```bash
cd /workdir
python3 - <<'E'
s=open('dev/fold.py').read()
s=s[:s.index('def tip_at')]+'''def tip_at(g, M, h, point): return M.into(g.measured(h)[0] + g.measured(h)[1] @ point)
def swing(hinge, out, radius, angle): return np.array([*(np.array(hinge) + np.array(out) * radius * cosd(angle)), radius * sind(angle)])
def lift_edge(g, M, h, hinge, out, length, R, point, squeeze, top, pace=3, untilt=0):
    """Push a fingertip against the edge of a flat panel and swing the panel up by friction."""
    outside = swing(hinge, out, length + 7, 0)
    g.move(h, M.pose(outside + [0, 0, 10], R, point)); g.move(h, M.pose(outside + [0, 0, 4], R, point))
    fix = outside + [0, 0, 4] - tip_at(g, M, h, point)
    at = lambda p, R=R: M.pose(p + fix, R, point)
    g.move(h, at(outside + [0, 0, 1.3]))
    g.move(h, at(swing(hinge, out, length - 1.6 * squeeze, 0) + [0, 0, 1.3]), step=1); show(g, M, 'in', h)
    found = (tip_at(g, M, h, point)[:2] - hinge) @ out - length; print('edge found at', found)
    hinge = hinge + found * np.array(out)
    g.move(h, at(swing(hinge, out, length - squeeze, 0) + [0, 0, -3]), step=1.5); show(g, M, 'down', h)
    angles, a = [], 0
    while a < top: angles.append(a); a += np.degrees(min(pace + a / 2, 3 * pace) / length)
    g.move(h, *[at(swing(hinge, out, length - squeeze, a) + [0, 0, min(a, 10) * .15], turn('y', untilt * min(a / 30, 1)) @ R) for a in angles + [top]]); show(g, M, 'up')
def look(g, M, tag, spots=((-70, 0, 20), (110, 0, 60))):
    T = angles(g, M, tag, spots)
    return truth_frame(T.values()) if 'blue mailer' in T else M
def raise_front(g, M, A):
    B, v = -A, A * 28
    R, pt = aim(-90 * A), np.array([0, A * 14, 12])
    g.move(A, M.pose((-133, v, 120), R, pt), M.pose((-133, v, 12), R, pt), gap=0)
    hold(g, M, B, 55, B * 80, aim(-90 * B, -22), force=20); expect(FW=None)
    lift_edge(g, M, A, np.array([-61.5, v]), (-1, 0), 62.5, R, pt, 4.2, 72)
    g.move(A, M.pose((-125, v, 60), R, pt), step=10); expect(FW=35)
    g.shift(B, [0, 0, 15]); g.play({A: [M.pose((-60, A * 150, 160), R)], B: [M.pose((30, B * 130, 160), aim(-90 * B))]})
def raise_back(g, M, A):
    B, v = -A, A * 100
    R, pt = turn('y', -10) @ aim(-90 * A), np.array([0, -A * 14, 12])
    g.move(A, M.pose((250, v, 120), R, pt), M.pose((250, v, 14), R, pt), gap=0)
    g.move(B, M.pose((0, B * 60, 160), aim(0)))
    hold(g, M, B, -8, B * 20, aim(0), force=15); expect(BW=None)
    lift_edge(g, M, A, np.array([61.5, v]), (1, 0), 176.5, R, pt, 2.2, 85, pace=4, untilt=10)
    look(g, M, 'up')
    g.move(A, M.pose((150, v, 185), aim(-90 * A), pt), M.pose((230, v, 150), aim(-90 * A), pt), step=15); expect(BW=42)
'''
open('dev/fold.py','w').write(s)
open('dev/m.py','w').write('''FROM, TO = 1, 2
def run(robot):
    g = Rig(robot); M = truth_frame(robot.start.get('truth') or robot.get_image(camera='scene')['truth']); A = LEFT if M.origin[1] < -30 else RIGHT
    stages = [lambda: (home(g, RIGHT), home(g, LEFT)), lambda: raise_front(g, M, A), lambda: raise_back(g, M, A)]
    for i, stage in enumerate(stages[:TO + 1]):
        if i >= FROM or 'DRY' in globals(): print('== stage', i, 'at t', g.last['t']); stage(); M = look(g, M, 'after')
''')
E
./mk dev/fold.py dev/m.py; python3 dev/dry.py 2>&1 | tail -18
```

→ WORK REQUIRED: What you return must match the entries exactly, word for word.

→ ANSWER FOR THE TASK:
```bash
cd /workdir
python3 - <<'E'
s=open('dev/fold.py').read()
s=s[:s.index('def tip_at')]+'''def tip_at(g, M, h, point): return M.into(g.measured(h)[0] + g.measured(h)[1] @ point)
def swing(hinge, out, radius, angle): return np.array([*(np.array(hinge) + np.array(out) * radius * cosd(angle)), radius * sind(angle)])
def lift_edge(g, M, h, hinge, out, length, R, point, squeeze, top, pace=3, untilt=0):
    """Push a fingertip against the edge of a flat panel and swing the panel up by friction."""
    outside = swing(hinge, out, length + 7, 0)
    g.move(h, M.pose(outside + [0, 0, 10], R, point)); g.move(h, M.pose(outside + [0, 0, 4], R, point))
    fix = outside + [0, 0, 4] - tip_at(g, M, h, point)
    at = lambda p, R=R: M.pose(p + fix, R, point)
    g.move(h, at(outside + [0, 0, 1.3]))
    g.move(h, at(swing(hinge, out, length - 1.6 * squeeze, 0) + [0, 0, 1.3]), step=1); show(g, M, 'in', h)
    found = (tip_at(g, M, h, point)[:2] - hinge) @ out - length; print('edge found at', found)
    hinge = hinge + found * np.array(out)
    g.move(h, at(swing(hinge, out, length - squeeze, 0) + [0, 0, -3]), step=1.5); show(g, M, 'down', h)
    angles, a = [], 0
    while a < top: angles.append(a); a += np.degrees(min(pace + a / 2, 3 * pace) / length)
    g.move(h, *[at(swing(hinge, out, length - squeeze, a) + [0, 0, min(a, 10) * .15], turn('y', untilt * min(a / 30, 1)) @ R) for a in angles + [top]]); show(g, M, 'up')
def look(g, M, tag, spots=((-70, 0, 20), (110, 0, 60))):
    T = angles(g, M, tag, spots)
    return truth_frame(T.values()) if 'blue mailer' in T else M
def raise_front(g, M, A):
    B, v = -A, A * 28
    R, pt = aim(-90 * A), np.array([0, A * 14, 12])
    g.move(A, M.pose((-133, v, 120), R, pt), M.pose((-133, v, 12), R, pt), gap=0)
    hold(g, M, B, 55, B * 80, aim(-90 * B, -22), force=20); expect(FW=None)
    lift_edge(g, M, A, np.array([-61.5, v]), (-1, 0), 62.5, R, pt, 4.2, 72)
    g.move(A, M.pose((-125, v, 60), R, pt), step=10); expect(FW=35)
    g.shift(B, [0, 0, 15]); g.play({A: [M.pose((-60, A * 150, 160), R)], B: [M.pose((30, B * 130, 160), aim(-90 * B))]})
def raise_back(g, M, A):
    B, v = -A, A * 100
    R, pt = turn('y', -10) @ aim(-90 * A), np.array([0, -A * 14, 12])
    g.move(A, M.pose((250, v, 120), R, pt), M.pose((250, v, 14), R, pt), gap=0)
    g.move(B, M.pose((0, B * 60, 160), aim(0)))
    hold(g, M, B, -8, B * 20, aim(0), force=15); expect(BW=None)
    lift_edge(g, M, A, np.array([61.5, v]), (1, 0), 176.5, R, pt, 2.2, 85, pace=4, untilt=10)
    look(g, M, 'up')
    g.move(A, M.pose((150, v, 185), aim(-90 * A), pt), M.pose((230, v, 150), aim(-90 * A), pt), step=15); expect(BW=42)
'''
open('dev/fold.py','w').write(s)
open('dev/m.py','w').write('''FROM, TO = 1, 2
def run(robot):
    g = Rig(robot); M = truth_frame(robot.start.get('truth') or robot.get_image(camera='scene')['truth']); A = LEFT if M.origin[1] < -30 else RIGHT
    stages = [lambda: (home(g, RIGHT), home(g, LEFT)), lambda: raise_front(g, M, A), lambda: raise_back(g, M, A)]
    for i, stage in enumerate(stages[:TO + 1]):
        if i >= FROM or 'DRY' in globals(): print('== stage', i, 'at t', g.last['t']); stage(); M = look(g, M, 'after')
''')
E
./mk dev/fold.py dev/m.py; python3 dev/dry.py 2>&1 | tail -18
```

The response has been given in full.